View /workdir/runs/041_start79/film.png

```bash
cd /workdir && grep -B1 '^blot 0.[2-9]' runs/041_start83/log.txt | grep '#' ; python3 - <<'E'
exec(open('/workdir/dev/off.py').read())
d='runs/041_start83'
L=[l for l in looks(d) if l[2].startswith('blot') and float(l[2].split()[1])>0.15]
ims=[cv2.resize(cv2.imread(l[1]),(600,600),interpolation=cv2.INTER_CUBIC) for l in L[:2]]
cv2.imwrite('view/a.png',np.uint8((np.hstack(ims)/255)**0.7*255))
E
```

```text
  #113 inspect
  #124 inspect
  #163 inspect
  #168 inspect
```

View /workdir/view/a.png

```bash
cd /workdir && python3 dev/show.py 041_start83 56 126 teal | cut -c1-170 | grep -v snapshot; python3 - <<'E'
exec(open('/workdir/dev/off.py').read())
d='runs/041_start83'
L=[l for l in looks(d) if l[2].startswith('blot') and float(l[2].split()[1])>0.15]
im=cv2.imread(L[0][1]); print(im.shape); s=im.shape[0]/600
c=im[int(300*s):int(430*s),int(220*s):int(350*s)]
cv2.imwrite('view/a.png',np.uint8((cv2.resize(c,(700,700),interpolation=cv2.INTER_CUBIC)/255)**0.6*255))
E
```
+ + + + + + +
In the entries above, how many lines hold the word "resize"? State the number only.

2